Though before my time, I could not help but smile when I read this article PC Mech.
Here are some of the highlights. Follow the link to read the whole thing……and watch the video.
Retro Friday: The Dot Matrix Printer
Dot matrix printers may still be used in business (they’re particularly good for printing double and triple-copy receipts, as in the white-yellow or white-yellow-pink kind), but in the home they’ve been gone for decades, replaced by inkjet and laser.
I’m pretty sure nobody will argue with me when I say the dot matrix printer was one of the loudest, most obnoxious home computer peripherals.
Loudness
The loudness is easy enough to understand. NEEEEAAARRRROOW.. NEEEEEEAAAROOW.. NEET NEET, NEEEEEAAARROOW. That’s a very familiar sound to those who remember it.
How loud the printer was mostly depended on the pin count. If you had an early 9-pin-only head, it was slow, and slow meant it took longer to print, meaning the printer made more noise. And woe be to those who had the print head in the open that didn’t have a hard plastic swing-down cover over it, because those were ridiculously loud.
Those with 24-pin head printers had an easier time in the noise department because by that time OEMs recognized the loud-extreme noise factor, and engineered the hard plastic swing-down cover as mentioned above. This cover minimized the noise a great deal, but let’s face it, it was still loud.
(Side note: There were 9, 18 and 24-pin dot matrix printers, but most people skipped right over 18 and went straight from 9 to 24.)
Obnoxious factors
What made dot matrix printers obnoxious where three things.
1. The printer cable was freakin’ huge
A printer cable with a Centronics connector on one or both ends was the absolute longest and thickest cable any home computer owner had back in the day. To put this in perspective, the thickness of the cable is very similar to the one on a modern power strip. Snaking it anywhere with a computer desk setup was a chore at best.
2. Odd-shaped with limited places to put the thing
You can’t put a dot matrix printer on the floor because both the paper and the printer itself would have a coat of dust on it in a less than a week. Putting it on the desk was only acceptable if you had a long table, which most people didn’t.

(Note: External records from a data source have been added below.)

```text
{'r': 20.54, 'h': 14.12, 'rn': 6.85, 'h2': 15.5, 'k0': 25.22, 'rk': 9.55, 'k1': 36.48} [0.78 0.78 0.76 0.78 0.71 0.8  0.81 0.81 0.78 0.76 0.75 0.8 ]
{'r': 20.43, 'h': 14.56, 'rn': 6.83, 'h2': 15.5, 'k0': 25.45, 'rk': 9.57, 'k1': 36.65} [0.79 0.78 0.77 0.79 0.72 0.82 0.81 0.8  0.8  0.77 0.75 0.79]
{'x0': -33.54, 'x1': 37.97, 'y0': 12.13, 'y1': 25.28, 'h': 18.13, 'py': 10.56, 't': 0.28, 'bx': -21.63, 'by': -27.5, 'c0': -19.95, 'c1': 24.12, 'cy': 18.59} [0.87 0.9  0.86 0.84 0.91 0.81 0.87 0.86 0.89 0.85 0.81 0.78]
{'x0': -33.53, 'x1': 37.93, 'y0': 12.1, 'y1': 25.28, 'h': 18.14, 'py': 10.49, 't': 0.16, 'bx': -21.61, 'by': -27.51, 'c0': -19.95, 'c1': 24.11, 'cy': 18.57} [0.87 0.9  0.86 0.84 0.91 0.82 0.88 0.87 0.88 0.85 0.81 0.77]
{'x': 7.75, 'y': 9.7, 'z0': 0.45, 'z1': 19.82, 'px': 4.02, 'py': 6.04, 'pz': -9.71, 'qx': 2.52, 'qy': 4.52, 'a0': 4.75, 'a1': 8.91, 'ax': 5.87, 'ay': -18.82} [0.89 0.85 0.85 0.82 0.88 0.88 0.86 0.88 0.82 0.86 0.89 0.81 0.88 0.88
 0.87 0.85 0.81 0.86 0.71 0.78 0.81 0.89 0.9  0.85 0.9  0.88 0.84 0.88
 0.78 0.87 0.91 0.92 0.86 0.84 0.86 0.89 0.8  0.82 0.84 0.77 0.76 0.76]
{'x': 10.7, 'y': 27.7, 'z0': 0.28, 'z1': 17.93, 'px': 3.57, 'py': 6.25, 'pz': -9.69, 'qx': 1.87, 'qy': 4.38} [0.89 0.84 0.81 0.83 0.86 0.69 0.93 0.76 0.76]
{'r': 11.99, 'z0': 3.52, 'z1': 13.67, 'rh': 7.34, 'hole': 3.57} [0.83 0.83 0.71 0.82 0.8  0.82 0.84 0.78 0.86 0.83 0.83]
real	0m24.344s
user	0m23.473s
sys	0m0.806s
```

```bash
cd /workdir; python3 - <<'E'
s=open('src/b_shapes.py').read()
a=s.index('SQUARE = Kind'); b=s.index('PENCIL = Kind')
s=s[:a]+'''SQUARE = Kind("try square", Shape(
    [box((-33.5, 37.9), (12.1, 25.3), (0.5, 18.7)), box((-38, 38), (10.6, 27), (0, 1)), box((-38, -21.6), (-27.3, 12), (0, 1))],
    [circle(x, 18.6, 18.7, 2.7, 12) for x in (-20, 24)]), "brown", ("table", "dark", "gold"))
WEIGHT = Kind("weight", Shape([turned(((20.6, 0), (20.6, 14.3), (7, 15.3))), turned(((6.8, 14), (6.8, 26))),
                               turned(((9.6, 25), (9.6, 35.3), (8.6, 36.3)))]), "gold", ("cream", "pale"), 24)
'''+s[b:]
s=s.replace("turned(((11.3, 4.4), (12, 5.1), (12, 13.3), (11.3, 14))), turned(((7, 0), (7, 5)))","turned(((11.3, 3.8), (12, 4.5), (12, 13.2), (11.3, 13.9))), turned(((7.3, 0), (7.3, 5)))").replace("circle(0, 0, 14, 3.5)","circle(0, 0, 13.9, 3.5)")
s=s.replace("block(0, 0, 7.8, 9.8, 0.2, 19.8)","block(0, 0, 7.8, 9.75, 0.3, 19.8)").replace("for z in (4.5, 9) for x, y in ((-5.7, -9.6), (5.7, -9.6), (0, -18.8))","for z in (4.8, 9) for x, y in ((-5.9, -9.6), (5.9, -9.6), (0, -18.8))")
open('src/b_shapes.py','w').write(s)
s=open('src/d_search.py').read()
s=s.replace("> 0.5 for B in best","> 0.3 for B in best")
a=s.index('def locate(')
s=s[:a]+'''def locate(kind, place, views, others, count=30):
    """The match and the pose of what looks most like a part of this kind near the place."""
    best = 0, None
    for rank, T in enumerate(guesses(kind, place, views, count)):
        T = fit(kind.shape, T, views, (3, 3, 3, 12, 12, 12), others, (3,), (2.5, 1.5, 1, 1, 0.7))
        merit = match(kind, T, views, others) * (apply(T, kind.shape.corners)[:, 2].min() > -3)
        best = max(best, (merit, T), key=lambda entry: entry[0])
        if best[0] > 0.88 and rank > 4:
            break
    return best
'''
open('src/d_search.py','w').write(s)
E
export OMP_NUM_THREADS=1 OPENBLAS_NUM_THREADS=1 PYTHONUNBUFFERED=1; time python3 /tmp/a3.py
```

Because of this, the most popular location for a dot matrix printer was on top of a filing cabinet. Remember, that stupidly thick cable meant the printer had to have some open space around it for wherever it was placed, so the top-of-filing-cabinet location was as “ideal” as you could get.
3. Tractor feed paper
This is undoubtedly the most annoying part of using a dot matrix printer. You know how with a modern laser printer that if you’re printing a large print job, say 25 pages, you can just mash the print button, come back in a few minutes and the job is done? Well, you can’t do that with a dot matrix printer. You have to “babysit” the thing to make sure any large print job goes through where the paper didn’t bunch up on the tractor feed rollers.
Many a dot matrix printer owner has tempted fate with large print jobs. “Okay, I’ve printed a few 20-ish page print jobs here, and it didn’t bunch up, so.. I’ll walk away this one time while it’s printing and everything should be OK when I come back.” There was a 50/50 chance whether your print job was nothing but a bunched mess of crinkled paper when you got back. Imagine the joy of coming back and seeing everything turned out OK. Now imagine the disappointment and anger of coming back and seeing page 8 of 20 stopped, crunched, ripped and crinkled and having to do it all over again.